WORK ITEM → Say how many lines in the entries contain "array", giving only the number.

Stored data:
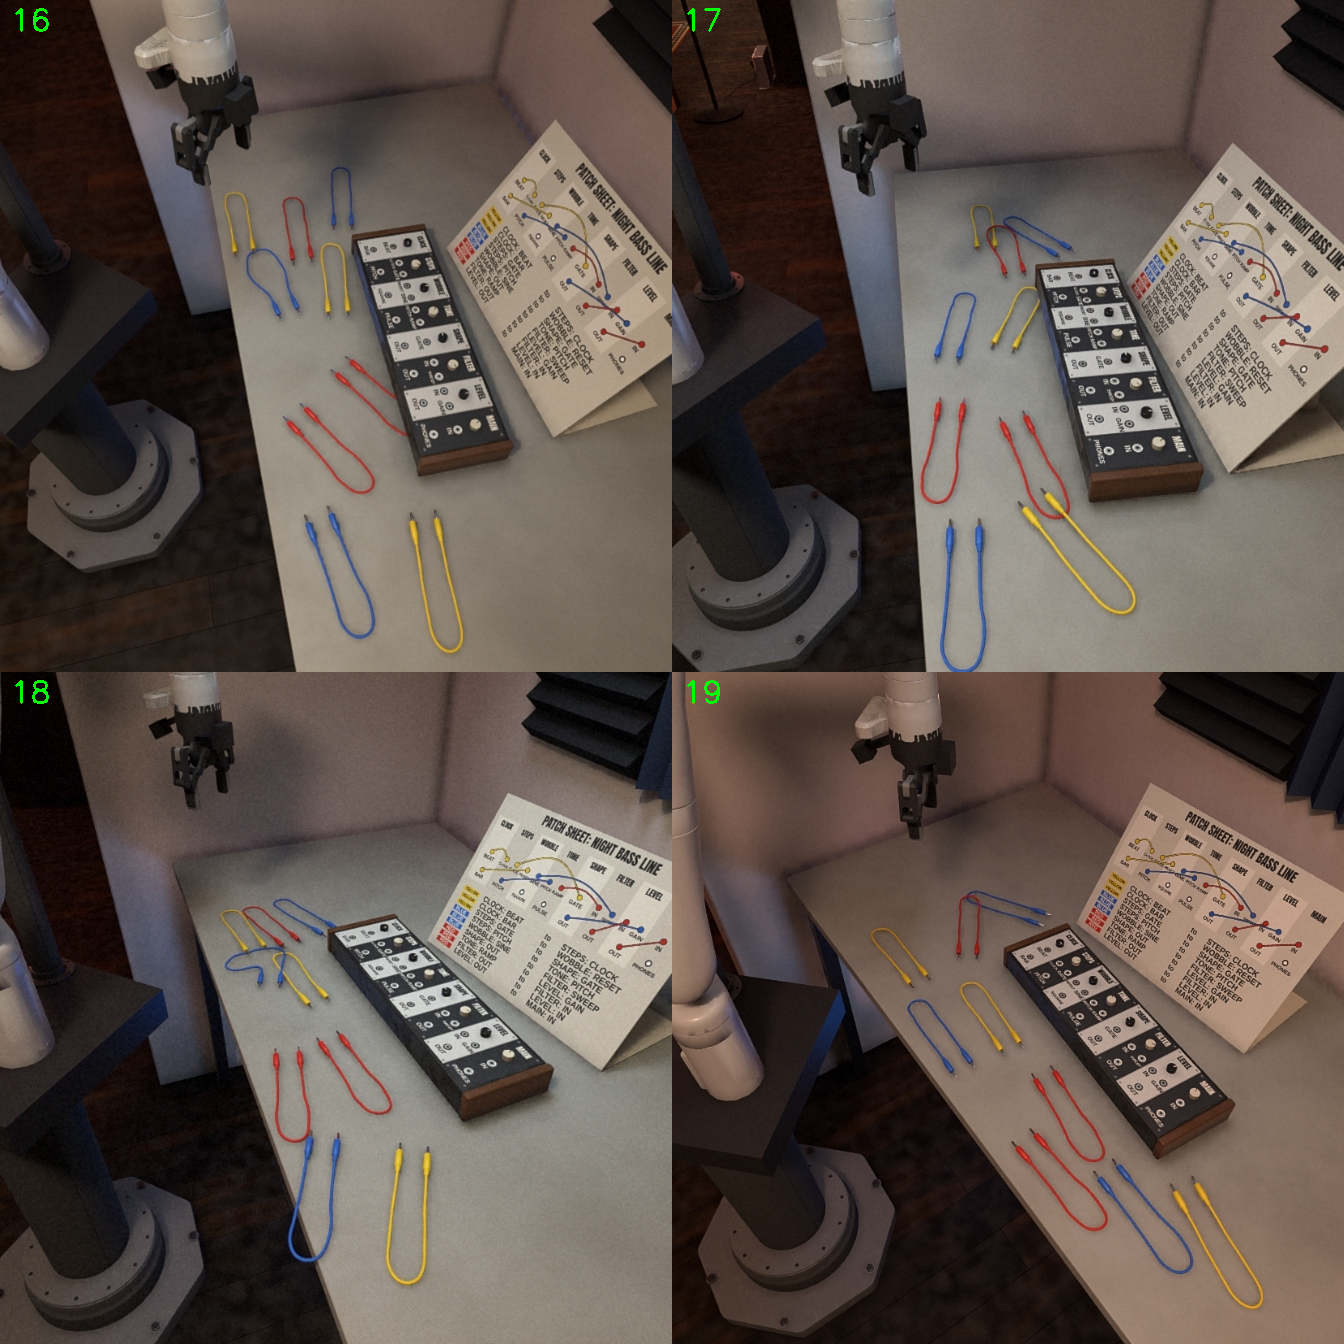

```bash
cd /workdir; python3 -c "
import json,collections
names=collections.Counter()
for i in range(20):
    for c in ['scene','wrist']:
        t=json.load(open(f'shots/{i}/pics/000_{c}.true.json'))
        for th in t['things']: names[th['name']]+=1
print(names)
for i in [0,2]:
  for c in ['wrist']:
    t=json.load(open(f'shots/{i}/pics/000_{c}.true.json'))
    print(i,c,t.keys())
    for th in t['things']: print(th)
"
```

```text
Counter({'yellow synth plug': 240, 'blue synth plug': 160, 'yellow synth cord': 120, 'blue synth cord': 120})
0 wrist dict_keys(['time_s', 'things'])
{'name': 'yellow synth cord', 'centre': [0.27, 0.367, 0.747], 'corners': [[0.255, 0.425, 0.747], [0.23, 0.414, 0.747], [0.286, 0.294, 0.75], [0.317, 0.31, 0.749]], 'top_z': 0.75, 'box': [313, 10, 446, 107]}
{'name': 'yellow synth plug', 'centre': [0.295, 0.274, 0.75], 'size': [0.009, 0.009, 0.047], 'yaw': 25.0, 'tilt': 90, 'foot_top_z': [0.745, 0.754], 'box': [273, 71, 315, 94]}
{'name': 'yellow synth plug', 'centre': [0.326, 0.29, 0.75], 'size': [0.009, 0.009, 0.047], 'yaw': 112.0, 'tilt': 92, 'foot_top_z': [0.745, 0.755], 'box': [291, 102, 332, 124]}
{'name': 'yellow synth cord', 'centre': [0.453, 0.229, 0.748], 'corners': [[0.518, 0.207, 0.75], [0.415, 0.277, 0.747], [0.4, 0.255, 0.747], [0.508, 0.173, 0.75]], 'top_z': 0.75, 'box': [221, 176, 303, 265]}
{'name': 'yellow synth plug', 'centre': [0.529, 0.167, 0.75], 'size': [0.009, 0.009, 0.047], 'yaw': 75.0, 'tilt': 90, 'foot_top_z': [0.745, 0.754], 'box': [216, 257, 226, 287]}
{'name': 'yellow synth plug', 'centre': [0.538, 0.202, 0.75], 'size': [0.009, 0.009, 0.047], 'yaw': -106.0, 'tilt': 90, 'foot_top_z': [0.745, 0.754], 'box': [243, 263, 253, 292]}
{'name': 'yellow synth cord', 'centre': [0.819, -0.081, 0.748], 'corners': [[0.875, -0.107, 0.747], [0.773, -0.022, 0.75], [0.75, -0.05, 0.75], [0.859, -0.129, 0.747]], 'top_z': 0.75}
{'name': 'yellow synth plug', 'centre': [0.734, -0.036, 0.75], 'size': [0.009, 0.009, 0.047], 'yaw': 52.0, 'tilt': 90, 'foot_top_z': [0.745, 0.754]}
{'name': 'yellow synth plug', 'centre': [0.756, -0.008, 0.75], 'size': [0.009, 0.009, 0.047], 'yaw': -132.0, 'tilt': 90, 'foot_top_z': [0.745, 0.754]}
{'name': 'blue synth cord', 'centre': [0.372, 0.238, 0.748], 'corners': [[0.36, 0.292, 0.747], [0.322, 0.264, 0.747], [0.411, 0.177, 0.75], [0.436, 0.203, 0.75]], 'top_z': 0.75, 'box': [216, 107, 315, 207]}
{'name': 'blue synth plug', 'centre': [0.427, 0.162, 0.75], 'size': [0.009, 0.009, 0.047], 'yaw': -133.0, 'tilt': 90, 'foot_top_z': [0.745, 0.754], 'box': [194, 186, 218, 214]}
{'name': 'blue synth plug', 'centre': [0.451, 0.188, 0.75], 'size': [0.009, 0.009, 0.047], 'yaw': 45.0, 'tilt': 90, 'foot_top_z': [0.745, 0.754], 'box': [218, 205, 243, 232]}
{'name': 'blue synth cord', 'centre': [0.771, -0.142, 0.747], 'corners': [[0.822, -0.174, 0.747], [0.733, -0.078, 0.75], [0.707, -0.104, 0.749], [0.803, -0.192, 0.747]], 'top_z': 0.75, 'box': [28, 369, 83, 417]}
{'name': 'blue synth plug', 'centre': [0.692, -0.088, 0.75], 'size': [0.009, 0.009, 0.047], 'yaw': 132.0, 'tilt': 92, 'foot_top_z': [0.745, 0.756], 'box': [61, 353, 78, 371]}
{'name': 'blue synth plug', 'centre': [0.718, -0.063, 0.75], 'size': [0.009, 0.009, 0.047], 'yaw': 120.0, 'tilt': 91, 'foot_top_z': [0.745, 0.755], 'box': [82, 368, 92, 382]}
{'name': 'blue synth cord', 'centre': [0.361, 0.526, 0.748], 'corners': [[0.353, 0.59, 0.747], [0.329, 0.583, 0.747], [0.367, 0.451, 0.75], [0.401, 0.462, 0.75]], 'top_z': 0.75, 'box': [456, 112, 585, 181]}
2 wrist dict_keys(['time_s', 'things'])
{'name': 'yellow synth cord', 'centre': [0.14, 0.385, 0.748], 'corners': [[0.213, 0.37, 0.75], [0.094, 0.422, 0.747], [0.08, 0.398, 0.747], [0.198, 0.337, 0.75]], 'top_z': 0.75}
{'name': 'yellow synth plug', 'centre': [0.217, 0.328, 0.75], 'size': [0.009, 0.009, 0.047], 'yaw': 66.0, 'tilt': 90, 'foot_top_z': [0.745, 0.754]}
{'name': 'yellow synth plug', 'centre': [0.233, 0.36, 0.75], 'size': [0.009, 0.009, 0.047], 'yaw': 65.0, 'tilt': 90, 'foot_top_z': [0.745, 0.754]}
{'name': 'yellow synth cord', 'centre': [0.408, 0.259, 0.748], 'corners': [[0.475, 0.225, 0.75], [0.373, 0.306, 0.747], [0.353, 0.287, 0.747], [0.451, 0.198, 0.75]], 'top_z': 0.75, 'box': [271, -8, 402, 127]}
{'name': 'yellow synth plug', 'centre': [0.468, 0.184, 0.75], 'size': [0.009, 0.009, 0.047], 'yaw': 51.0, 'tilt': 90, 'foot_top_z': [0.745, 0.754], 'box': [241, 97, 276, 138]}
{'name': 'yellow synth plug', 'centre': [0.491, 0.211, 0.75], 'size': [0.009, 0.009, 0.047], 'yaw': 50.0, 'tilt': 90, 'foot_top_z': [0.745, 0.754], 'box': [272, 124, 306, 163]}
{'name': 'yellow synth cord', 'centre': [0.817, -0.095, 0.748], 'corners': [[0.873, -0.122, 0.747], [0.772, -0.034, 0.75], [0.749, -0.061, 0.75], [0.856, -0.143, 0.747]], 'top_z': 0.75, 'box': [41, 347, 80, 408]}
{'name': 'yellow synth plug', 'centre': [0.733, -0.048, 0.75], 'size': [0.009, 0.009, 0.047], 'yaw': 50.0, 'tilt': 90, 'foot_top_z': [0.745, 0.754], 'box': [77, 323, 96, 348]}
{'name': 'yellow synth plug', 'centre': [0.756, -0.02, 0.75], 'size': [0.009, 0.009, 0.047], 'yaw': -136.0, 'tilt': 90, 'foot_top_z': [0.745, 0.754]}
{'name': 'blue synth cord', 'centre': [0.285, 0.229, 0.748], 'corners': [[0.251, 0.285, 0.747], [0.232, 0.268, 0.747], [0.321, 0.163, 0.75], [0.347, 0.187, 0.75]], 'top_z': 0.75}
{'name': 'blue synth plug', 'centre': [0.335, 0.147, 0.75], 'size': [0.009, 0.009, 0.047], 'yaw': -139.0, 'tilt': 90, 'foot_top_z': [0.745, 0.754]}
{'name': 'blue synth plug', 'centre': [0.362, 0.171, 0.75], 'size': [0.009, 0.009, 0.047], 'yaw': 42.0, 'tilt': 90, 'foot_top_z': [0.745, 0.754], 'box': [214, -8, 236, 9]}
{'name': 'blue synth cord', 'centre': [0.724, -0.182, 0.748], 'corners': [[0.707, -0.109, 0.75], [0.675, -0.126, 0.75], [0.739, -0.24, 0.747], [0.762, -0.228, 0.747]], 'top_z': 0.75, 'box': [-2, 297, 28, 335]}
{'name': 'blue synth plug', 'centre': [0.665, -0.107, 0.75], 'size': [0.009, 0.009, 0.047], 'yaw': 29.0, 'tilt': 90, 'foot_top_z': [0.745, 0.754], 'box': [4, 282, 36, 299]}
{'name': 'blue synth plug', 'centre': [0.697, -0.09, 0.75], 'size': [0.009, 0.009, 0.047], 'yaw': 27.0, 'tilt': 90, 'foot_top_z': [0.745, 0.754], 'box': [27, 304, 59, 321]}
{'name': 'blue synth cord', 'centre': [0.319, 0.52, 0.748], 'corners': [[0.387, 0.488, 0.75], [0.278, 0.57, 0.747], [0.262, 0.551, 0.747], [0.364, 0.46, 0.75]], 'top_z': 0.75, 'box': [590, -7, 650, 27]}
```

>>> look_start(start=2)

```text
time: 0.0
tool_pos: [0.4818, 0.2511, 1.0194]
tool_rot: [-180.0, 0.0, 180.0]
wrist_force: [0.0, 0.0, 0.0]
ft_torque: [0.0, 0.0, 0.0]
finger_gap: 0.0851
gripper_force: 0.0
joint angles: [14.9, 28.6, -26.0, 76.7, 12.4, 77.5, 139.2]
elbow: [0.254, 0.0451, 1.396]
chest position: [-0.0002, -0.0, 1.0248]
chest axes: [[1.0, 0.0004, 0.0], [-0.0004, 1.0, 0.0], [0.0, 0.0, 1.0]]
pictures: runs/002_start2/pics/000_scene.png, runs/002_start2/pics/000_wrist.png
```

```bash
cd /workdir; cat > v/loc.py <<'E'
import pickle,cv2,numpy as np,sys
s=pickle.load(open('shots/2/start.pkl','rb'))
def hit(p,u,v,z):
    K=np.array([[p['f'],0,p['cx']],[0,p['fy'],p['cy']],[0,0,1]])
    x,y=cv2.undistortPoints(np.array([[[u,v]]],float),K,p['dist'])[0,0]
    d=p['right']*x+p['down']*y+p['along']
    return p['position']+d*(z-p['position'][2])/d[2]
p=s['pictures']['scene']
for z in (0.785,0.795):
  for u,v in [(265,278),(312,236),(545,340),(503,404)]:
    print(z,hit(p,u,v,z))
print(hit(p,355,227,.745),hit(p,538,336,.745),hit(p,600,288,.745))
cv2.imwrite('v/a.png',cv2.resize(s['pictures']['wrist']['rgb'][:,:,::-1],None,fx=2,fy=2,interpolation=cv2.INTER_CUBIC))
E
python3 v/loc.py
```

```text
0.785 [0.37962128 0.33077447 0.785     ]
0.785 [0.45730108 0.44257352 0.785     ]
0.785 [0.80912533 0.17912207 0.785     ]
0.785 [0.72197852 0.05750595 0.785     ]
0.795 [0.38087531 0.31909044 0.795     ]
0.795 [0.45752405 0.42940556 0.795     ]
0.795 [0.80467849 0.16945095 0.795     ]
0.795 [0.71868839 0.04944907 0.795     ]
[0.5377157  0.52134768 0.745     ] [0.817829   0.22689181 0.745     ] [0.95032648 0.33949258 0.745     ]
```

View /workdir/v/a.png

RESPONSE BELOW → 2